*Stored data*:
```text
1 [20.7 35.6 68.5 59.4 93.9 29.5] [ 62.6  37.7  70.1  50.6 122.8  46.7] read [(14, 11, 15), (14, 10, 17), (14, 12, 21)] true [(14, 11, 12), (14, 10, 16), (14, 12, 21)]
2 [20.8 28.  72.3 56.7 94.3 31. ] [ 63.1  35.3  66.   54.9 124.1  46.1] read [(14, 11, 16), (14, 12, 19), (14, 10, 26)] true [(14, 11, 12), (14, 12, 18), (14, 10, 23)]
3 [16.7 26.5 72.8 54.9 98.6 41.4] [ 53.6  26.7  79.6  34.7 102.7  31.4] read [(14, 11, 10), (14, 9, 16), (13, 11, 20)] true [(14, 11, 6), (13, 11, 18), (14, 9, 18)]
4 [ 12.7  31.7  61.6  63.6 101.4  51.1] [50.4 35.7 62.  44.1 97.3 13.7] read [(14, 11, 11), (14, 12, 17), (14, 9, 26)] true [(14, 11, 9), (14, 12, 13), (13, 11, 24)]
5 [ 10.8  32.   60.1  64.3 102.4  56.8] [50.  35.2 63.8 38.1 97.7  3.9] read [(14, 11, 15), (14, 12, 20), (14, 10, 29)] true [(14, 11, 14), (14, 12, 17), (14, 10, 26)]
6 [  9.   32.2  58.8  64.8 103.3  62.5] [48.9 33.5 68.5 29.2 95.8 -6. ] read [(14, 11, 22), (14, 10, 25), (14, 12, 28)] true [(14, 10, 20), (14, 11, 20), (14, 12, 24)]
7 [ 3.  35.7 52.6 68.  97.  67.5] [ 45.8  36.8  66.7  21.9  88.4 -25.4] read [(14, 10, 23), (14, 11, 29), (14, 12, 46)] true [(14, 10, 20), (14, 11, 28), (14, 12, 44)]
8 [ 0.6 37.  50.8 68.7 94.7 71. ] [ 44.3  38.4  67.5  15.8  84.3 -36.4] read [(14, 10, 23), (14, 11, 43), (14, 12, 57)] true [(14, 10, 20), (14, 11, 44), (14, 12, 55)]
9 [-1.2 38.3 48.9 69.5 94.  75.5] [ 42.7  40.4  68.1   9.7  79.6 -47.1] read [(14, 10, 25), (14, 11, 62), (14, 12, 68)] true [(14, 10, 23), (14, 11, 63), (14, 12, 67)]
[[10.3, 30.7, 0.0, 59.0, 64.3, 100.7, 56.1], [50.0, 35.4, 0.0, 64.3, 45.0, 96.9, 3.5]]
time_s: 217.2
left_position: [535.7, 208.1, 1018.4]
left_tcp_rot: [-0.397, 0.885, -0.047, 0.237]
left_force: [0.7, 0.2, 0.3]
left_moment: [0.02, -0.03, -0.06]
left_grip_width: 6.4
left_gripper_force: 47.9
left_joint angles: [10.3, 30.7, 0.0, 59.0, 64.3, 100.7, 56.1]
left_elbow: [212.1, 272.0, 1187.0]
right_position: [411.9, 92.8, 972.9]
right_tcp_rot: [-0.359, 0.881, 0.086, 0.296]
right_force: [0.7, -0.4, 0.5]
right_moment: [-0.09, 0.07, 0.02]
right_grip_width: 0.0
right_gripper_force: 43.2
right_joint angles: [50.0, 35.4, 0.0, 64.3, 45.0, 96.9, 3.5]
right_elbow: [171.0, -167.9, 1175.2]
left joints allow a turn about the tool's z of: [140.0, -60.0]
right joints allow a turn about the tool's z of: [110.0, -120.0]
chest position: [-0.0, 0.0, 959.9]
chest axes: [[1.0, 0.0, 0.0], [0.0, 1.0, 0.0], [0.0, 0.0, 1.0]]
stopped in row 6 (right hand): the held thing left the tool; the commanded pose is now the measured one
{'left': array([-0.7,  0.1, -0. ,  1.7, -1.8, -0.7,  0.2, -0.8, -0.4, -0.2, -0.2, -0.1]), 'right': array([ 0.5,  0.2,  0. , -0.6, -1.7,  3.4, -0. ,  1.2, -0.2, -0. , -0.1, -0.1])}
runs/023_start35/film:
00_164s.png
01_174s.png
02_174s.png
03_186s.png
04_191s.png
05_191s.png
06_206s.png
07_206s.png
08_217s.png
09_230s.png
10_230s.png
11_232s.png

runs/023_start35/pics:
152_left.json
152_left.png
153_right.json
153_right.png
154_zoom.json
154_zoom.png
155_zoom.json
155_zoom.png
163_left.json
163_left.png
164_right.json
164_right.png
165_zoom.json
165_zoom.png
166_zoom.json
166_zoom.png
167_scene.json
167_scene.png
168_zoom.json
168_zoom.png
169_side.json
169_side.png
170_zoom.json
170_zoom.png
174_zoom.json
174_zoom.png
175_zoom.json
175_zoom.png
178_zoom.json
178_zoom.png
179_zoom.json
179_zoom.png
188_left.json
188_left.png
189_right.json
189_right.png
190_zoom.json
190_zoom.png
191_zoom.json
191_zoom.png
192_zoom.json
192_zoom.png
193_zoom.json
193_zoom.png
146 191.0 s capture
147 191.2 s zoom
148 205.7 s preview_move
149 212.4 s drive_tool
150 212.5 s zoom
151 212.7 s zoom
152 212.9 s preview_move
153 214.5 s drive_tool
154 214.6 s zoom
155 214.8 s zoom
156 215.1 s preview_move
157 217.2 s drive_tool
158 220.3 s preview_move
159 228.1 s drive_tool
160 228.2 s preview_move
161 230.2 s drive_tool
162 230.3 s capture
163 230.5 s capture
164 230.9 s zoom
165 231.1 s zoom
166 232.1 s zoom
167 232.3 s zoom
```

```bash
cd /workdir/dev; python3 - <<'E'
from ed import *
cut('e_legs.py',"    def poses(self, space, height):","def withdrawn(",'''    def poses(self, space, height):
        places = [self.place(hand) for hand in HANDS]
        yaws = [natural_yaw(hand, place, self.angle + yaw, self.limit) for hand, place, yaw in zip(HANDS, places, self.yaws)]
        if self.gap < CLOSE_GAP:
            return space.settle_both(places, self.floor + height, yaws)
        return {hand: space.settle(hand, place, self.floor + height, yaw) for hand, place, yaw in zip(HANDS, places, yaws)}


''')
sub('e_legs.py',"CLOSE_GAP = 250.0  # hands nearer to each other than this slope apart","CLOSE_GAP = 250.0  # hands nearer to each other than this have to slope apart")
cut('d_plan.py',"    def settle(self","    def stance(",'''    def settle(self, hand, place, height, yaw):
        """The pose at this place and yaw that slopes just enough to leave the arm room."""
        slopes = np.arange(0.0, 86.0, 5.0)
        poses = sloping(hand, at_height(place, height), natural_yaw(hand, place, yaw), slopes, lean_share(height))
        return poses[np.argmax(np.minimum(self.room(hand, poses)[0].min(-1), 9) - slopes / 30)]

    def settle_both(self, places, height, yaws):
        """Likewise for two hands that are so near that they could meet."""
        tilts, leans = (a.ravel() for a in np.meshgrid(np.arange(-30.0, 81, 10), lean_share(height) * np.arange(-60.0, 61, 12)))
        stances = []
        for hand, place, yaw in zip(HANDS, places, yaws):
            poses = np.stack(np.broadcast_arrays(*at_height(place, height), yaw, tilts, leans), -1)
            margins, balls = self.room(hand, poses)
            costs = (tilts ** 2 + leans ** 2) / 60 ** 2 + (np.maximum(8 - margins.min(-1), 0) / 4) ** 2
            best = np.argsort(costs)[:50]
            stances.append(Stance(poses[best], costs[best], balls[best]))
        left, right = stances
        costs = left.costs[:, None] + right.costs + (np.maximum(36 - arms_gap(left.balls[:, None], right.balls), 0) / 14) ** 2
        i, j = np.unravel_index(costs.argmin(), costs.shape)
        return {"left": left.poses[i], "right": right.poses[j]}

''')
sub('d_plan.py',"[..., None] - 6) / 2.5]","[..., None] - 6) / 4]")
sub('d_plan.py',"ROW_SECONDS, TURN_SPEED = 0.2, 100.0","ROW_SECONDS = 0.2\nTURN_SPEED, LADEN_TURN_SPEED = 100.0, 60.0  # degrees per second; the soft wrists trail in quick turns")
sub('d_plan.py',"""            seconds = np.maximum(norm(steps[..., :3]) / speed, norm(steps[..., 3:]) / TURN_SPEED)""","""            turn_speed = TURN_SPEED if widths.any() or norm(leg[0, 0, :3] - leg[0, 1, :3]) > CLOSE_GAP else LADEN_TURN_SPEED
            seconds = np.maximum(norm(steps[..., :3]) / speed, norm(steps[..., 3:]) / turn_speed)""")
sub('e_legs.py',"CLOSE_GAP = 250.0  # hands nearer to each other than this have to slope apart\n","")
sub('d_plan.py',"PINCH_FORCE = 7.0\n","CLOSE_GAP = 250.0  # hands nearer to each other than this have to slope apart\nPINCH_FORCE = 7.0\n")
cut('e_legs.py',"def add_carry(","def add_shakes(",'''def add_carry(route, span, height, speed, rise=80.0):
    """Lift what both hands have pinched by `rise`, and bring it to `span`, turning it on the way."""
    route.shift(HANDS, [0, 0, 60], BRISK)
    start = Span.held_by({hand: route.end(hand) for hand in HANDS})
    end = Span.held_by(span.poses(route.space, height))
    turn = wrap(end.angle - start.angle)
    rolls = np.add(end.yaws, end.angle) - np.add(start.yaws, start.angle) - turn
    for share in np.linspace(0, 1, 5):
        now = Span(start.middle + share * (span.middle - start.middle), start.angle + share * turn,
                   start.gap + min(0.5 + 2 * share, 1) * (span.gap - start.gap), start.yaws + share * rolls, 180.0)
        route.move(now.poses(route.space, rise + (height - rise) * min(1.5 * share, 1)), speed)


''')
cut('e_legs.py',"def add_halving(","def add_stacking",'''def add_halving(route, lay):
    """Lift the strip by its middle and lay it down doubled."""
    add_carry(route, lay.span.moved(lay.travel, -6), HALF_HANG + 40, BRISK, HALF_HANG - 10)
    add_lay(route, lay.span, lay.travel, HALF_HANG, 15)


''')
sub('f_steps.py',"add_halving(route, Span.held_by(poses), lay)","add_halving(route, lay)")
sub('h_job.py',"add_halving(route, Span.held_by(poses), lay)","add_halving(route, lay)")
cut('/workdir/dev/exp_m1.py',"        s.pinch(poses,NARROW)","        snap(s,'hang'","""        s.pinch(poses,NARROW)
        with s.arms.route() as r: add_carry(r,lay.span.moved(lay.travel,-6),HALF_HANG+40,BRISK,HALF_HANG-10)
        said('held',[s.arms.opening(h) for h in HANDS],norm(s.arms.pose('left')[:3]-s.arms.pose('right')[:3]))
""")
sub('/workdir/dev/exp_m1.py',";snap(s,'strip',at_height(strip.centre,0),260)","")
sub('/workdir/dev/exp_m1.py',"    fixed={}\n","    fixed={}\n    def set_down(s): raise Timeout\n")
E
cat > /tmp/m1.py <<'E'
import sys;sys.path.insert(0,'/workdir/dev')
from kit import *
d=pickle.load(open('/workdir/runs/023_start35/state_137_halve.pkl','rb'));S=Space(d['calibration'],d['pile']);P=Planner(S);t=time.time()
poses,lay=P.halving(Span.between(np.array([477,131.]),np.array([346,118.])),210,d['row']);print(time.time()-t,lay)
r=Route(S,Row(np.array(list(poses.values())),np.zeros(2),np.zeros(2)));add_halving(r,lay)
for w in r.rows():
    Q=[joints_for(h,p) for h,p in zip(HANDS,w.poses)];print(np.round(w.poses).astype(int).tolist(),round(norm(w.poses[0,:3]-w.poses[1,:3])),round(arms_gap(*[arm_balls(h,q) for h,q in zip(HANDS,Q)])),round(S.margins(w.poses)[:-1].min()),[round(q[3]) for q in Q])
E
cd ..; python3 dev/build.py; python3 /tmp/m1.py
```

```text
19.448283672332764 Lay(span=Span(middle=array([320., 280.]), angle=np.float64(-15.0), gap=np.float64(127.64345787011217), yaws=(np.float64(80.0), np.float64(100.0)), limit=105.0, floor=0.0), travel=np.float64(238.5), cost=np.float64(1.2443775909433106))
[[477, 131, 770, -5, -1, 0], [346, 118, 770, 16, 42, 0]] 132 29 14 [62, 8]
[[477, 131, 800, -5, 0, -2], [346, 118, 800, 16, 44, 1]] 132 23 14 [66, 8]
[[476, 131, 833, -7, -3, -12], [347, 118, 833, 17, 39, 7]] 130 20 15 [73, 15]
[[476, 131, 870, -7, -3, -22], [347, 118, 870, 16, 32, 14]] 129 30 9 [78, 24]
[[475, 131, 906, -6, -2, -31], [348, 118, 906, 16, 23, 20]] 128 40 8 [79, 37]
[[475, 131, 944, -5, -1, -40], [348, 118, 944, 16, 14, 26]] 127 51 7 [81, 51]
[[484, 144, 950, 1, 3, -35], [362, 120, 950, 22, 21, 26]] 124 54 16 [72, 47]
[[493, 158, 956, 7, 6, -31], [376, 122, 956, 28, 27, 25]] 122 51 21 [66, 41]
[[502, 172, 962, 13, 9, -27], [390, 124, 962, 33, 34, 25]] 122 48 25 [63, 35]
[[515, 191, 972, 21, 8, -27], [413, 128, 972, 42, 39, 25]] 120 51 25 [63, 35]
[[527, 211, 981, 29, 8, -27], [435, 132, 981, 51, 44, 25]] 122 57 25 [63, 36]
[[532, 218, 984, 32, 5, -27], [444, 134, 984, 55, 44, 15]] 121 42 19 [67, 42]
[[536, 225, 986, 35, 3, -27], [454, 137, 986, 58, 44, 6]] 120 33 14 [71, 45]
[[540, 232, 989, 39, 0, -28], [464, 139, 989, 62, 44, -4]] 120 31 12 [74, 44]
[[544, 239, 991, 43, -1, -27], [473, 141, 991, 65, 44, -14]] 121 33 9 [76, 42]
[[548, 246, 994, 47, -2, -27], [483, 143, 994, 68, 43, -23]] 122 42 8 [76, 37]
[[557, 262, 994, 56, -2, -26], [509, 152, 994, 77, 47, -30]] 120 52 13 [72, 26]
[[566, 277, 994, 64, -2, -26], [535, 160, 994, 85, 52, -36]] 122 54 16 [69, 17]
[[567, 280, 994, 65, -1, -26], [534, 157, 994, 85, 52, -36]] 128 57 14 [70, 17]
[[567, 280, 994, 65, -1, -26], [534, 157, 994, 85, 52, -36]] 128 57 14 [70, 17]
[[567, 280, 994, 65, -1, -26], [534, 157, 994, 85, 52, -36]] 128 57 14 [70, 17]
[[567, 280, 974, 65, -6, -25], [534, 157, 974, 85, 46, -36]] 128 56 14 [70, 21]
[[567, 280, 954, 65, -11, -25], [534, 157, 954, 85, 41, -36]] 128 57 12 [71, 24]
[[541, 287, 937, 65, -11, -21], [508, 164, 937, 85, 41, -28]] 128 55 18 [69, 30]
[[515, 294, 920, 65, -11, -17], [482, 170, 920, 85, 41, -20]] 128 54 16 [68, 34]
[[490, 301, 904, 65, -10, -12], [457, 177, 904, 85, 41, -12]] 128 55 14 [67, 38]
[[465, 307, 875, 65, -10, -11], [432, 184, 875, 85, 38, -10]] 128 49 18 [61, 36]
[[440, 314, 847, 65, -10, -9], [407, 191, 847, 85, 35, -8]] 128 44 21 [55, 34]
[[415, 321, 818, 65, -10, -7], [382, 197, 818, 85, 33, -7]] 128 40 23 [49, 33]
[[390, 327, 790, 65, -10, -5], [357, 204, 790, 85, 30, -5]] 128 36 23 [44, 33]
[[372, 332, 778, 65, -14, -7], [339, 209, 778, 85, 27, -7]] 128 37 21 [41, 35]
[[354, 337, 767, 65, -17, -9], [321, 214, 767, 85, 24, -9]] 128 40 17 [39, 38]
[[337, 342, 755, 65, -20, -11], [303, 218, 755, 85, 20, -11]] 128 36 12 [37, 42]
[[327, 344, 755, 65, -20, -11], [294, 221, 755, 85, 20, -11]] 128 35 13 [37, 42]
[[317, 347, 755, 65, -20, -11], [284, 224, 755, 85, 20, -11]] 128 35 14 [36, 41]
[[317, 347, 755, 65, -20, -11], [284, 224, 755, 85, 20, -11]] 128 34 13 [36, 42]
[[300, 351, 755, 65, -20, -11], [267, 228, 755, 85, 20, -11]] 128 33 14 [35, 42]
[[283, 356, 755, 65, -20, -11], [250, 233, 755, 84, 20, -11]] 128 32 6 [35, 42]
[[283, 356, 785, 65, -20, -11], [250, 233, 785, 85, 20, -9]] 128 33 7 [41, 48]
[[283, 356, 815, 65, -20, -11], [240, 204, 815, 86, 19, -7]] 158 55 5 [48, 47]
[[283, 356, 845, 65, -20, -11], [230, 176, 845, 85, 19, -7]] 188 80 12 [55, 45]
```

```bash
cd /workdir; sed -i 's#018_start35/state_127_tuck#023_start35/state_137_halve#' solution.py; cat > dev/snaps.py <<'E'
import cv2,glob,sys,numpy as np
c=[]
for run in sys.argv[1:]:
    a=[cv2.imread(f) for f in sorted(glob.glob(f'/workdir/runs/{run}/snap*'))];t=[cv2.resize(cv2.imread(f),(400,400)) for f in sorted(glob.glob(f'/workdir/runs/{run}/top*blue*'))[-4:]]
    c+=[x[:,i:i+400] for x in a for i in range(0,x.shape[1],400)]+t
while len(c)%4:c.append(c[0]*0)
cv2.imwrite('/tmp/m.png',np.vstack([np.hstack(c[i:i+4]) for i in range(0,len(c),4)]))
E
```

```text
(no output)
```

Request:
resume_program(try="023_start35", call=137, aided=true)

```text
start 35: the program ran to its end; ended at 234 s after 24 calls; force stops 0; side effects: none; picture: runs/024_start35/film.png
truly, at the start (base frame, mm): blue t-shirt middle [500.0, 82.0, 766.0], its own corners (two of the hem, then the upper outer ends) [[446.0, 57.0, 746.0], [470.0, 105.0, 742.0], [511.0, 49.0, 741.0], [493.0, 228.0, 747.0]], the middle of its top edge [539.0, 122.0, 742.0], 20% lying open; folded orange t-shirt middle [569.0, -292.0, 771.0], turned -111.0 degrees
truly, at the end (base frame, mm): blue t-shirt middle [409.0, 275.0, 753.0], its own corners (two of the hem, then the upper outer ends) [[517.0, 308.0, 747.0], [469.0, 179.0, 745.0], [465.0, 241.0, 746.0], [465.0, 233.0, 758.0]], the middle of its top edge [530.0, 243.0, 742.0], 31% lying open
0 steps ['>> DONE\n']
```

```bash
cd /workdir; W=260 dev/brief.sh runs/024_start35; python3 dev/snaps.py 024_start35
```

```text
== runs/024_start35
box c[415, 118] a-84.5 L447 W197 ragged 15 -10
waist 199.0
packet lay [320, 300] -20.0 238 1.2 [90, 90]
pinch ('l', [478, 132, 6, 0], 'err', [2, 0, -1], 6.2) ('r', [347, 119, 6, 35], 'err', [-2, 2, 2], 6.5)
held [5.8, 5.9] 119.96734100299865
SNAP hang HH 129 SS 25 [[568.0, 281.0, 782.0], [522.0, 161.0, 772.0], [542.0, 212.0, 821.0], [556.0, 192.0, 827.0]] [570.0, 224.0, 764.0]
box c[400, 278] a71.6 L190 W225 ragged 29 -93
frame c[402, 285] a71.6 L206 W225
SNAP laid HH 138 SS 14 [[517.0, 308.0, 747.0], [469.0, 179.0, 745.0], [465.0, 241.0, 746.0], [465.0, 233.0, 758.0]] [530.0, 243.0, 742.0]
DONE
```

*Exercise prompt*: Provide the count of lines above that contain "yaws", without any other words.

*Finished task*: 8